Jesus! Jesus! That is the very name he is trying to stamp out; the very Person whose beloved followers he is exerting himself to get rid of, and now in the brightness of that light, at the sound of that voice, he is prostrate, and calls Him "Lord.”
Trembling and astonished he asks, “Lord, what wilt thou have me to do?" Wondrous change! A young man in his zeal, full of hatred and bitterness, with murderous intent, going his own way, determined to carry out his own will at all costs, now with subdued spirit, being led by the hand. Into the city which he had meant to ransack for any who might be found calling on that name, he is slowly and carefully led, for he is blind.
And blind he remains for three days, eating nothing; and then someone comes, a very one of those whom he would have haled from his home and sent to prison, comes and stands beside him, and calls him "Brother"!
“THIS is a faithful saying, and worthy of all acceptation, that Christ Jesus came into the world to save sinners; of whom I am chief.”
Ready for Reward
BROTHERS, bound in a kinship that lasts on even after death, because linked together in the One who bears that precious "Name." Yes, those two are beloved brothers in Christ Jesus, and when the scales have fallen from his eyes, the young man rises and is baptized. He goes under the water, which typifies death, the end of the natural man, the end of the old nature. Nothing can patch up, or repair, or beautify that in God's sight, so it must go. He accepts death for himself, and he can say henceforth, "To me to live is Christ.'" The life which I now live in the flesh I live by the faith of the Son of God, who loved me, and gave himself for me." And then he goes forth a witness before all men for his Lord.
He speaks in public as boldly as did the one whose voice was silenced. He is not ashamed to labor, working with his hands to supply his daily necessities.
Willingly, aye joyfully, he accepts stripes above measure. He is in prison frequently, in deaths oft. Five times he receives forty stripes save one from his own countrymen; three times he is beaten with rods, once stoned; three times he suffers shipwreck, a night and a day he is in the deep.
He is in journeyings often, in perils of waters, of robbers, by his own countrymen, and by the heathen. In weariness and painfulness, in watching often, in hunger and thirst, in fasting often, in cold and nakedness; and much more he lives through by the power, and for the love of that great Name.

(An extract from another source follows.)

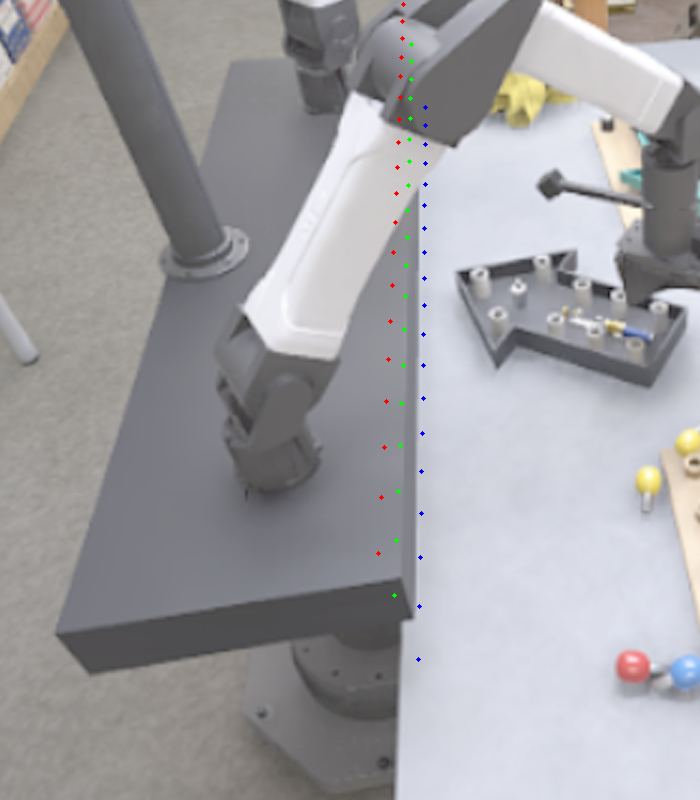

And when the time of his departure is at hand, and he can speak of himself as "the aged"; as he looks forward, expecting death through martyrdom, he can say assuredly, "I have fought a good fight, I have finished my course, I have kept the faith: henceforth there is laid up for me a crown of righteousness, which the Lord, the righteous judge, shall give me at that day: and not to me only, but unto all them also that love his appearing.”
HAVE you experienced such a change, lads? From taunting or making fun of—perhaps quietly annoying by petty persecutions, one who is "of this way" —have you yet turned round, not to liking him, but to loving him, because he can now call you "Brother”?
“BUT what things were gain to me, those I counted loss for Christ.” Phil. 3:77But what things were gain to me, those I counted loss for Christ. (Philippians 3:7).